Background: It is unclear when it is safe to discharge patients with a diagnosis of Obstructive Sleep Apnea (OSA) after ambulatory surgical procedures due to concern for postoperative respiratory compromise and hypoxemia. Our OSA patients undergoing ambulatory-type orthopedic procedures are monitored overnight in the PACU, thus we reviewed patient records to determine incidence of complications.
Methods: Two hundred and six charts of patients with preoperative diagnosis of OSA based on ICD-9 codes were reviewed for outcomes including episodes of hypoxemia. Univariate analysis followed by logistic regression and propensity analysis was performed to determine independent risk factors for hypoxemia and association with adverse outcomes.
Results: The majority of patients had regional anesthesia (95%).
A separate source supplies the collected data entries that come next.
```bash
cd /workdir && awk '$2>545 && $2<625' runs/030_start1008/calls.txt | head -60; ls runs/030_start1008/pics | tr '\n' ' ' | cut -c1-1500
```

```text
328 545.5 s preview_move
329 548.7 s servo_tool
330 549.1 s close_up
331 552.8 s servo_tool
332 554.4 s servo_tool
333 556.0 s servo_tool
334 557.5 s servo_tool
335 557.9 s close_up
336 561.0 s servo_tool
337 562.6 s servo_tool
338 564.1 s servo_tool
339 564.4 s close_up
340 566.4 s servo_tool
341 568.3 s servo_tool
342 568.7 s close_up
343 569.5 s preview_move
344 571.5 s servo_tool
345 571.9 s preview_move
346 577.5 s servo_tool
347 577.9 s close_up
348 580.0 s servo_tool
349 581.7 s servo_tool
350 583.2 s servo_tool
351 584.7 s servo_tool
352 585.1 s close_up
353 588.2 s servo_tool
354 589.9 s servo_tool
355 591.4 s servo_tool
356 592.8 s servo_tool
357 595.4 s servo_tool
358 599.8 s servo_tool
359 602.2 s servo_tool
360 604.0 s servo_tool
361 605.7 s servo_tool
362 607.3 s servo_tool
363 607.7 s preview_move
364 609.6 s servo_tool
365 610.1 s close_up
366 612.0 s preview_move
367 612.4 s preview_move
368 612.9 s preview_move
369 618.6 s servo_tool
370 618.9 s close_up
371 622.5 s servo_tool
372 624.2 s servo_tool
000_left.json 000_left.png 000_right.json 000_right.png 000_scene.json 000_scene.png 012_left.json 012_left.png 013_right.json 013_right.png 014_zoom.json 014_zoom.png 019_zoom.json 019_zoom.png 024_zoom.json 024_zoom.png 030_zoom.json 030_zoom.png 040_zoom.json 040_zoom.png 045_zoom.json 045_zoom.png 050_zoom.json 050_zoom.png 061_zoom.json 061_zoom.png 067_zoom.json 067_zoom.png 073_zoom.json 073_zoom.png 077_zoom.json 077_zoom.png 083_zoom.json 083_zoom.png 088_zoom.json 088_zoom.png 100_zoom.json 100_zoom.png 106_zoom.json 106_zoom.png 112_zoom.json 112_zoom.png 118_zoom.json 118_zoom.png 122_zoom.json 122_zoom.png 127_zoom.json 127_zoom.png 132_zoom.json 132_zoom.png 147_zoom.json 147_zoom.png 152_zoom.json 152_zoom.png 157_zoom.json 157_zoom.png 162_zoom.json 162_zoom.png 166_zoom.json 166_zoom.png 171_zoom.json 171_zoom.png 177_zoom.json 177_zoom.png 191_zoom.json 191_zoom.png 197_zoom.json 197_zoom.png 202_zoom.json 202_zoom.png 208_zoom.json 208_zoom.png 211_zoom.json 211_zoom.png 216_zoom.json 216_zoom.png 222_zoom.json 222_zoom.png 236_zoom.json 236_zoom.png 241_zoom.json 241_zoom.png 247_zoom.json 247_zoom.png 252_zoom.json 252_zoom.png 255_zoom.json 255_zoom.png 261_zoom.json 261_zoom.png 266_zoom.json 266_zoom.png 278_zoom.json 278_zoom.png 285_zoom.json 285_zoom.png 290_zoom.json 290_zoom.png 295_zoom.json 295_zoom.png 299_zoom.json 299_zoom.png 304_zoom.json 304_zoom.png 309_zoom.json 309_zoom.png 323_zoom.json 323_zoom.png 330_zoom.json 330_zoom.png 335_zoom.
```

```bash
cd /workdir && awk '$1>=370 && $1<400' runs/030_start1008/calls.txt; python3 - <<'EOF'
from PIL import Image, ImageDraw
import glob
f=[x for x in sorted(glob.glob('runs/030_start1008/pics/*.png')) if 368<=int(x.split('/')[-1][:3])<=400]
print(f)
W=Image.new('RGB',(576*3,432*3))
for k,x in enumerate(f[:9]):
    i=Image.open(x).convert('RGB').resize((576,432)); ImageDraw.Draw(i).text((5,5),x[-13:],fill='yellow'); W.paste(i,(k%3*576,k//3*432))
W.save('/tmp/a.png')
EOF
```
Thirty four percent of patients had hypoxemia in the PACU. Initial risk factors for hypoxemia identified by univariate analysis were BMI >/= 35, increased age, history of COPD, upper extremity procedure, and use of peripheral nerve block. Independent risk factors identified by logistic regression were history of COPD (OR 3.64 with 95% CI 1.03-12.88) and upper extremity procedure (2.53, 1.36-4.68). After adjustment with propensity scores, adverse events were rare, and unplanned hospital admission after PACU stay was not increased with hypoxemia (11% vs 16%)
Conclusions: Episodes of postoperative hypoxemia in OSA patients undergoing ambulatory surgery with regional anesthesia are not associated with increased adverse outcomes or unplanned hospital admission.